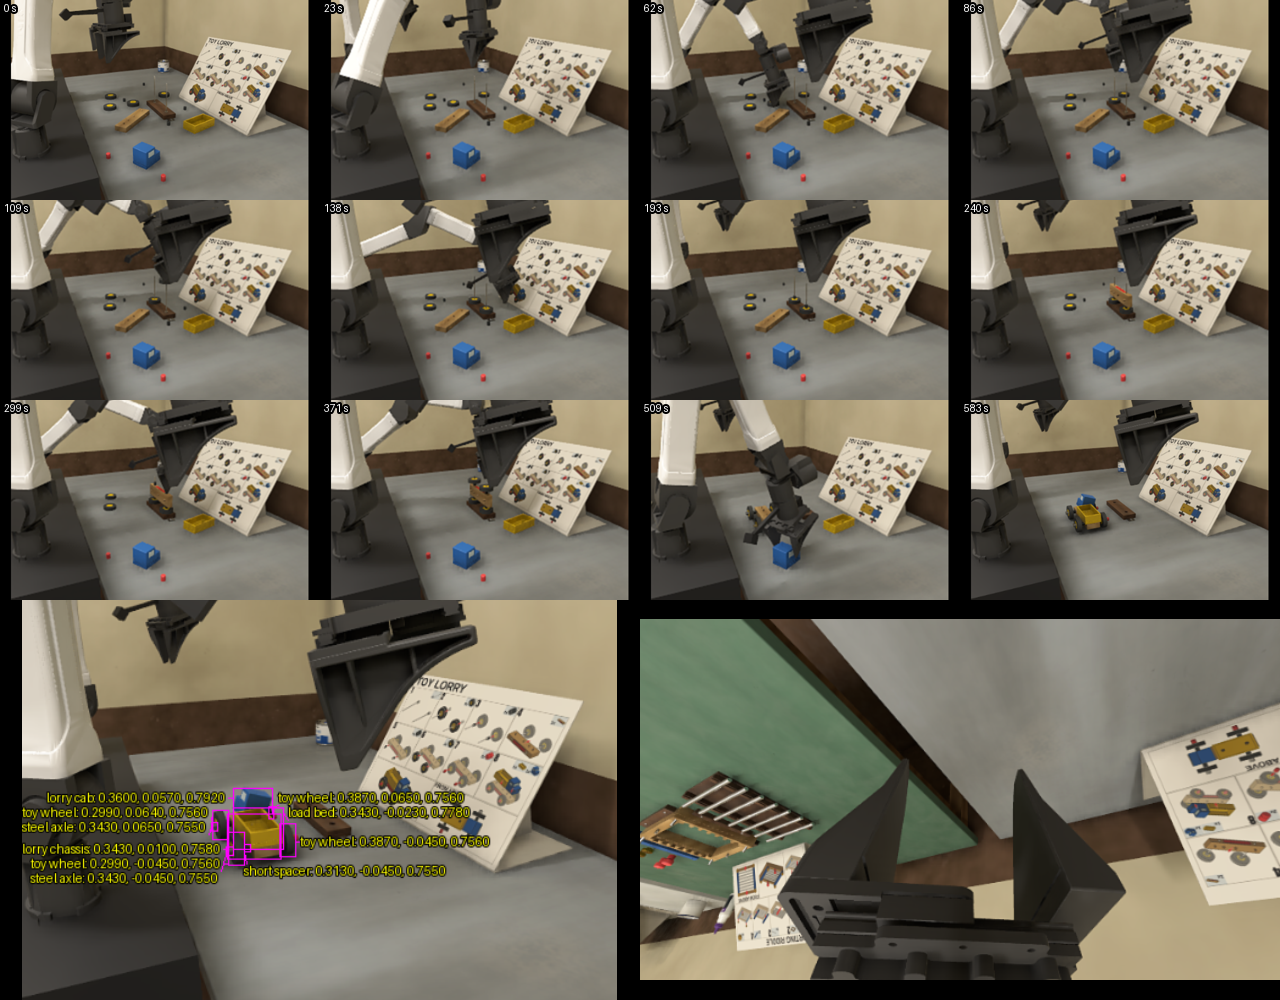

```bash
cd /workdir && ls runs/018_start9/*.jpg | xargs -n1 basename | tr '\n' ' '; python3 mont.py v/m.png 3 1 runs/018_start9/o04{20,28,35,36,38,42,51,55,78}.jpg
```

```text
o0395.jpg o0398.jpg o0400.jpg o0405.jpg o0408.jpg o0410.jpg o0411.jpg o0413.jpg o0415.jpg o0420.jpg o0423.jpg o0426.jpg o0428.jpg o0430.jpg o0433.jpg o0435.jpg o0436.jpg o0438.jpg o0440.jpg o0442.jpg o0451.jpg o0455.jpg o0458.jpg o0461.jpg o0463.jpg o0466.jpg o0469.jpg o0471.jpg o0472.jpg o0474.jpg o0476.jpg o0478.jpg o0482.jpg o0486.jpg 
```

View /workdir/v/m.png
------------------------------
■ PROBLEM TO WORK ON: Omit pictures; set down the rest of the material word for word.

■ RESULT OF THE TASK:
```bash
cd /workdir && ls runs/018_start9/*.jpg | xargs -n1 basename | tr '\n' ' '; python3 mont.py v/m.png 3 1 runs/018_start9/o04{20,28,35,36,38,42,51,55,78}.jpg
```

```text
o0395.jpg o0398.jpg o0400.jpg o0405.jpg o0408.jpg o0410.jpg o0411.jpg o0413.jpg o0415.jpg o0420.jpg o0423.jpg o0426.jpg o0428.jpg o0430.jpg o0433.jpg o0435.jpg o0436.jpg o0438.jpg o0440.jpg o0442.jpg o0451.jpg o0455.jpg o0458.jpg o0461.jpg o0463.jpg o0466.jpg o0469.jpg o0471.jpg o0472.jpg o0474.jpg o0476.jpg o0478.jpg o0482.jpg o0486.jpg 
```

View /workdir/v/m.png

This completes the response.